医生见两人犹豫,便轻叹摇头道:“这事搁我我也治不了,我只是给个建议,做不做,在哪做,这得看你们。”
“谢谢医生,这个我们会再考虑。可如今要紧的是,她为何昏迷了三天依旧不见转醒?难道是与脑部受创有关?”
那医生又弯腰,揭了商寒妃的眼皮拿小手电照了照,一边道:“是有些关系,但也与病人的个人意志有关,她不想醒来,便会陷入长期昏迷状态。”
“会有生命危险吗?”
“营养跟不上,身体免疫力下降,严重的会让四肢退化,瘫痪在床。”
医生与护士又检查了一阵,建议安排病人住院。
兰岳本要一口答应,周镜西却拉了兰岳阻止道:“我们将人送回北平救治,那边的医疗设备应该比这偏僻小镇好许多。”
那医生看了周镜西一眼,没说什么,留下一些药,带着小护士便走了。
“你这是做什么?”
“阻止你犯傻,做什么。”
“镜西,别这样,我们如今一切应该以寒妃的安全为重,无论你往日与商寒煜有什么恩怨,也不该牵扯到寒妃,毕竟她与当年之事无关。

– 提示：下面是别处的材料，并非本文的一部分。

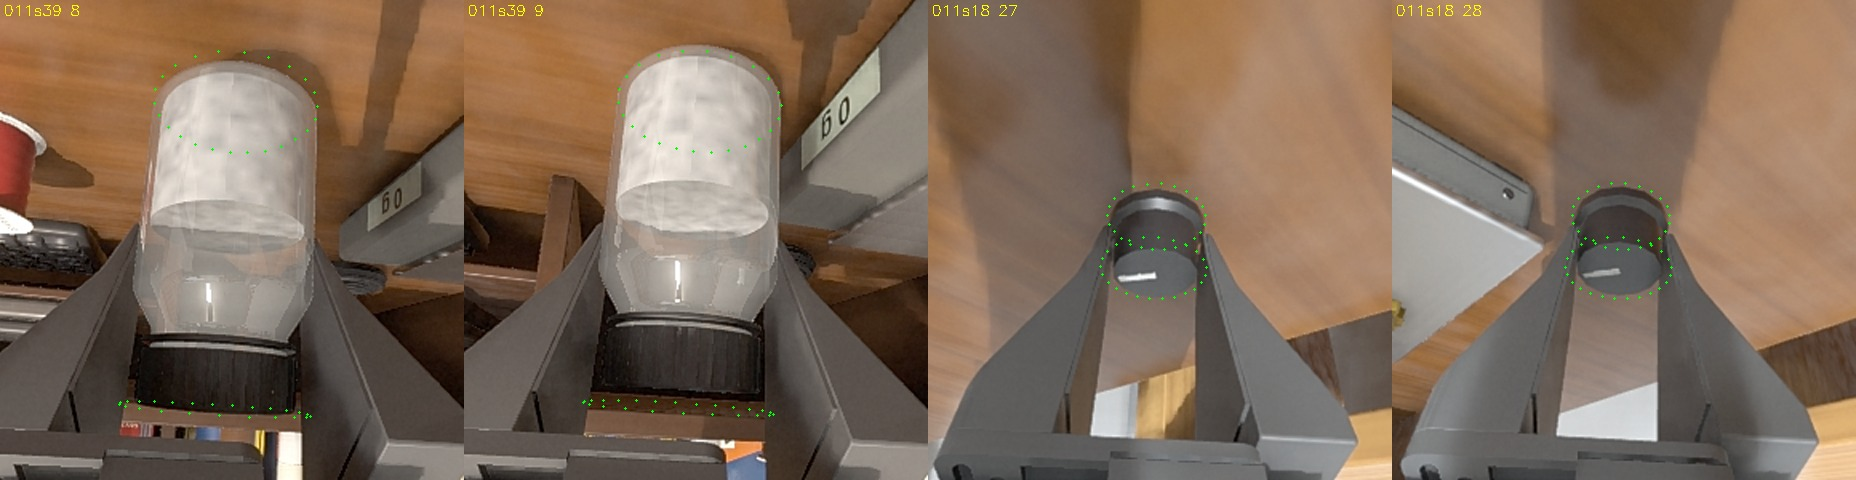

”
兰岳不说这话还好,一说这话就似捅了周镜西的胸口一刀,他又气又怒,指着兰岳半天说不出话来。
“我……我在你眼里心里就是这般爱斤斤计较的人?会为了当年之事牵连旁人?”
兰岳一时沉默,落在周镜西的眼里就是默认。
周镜西用力一摔门,将送医生出门后返回来的老杜撞得往后退了两步,差点踩空掉下楼梯。
老杜揉着被撞痛的胸口,郁闷的问兰岳:“少爷脾气又犯了吗?”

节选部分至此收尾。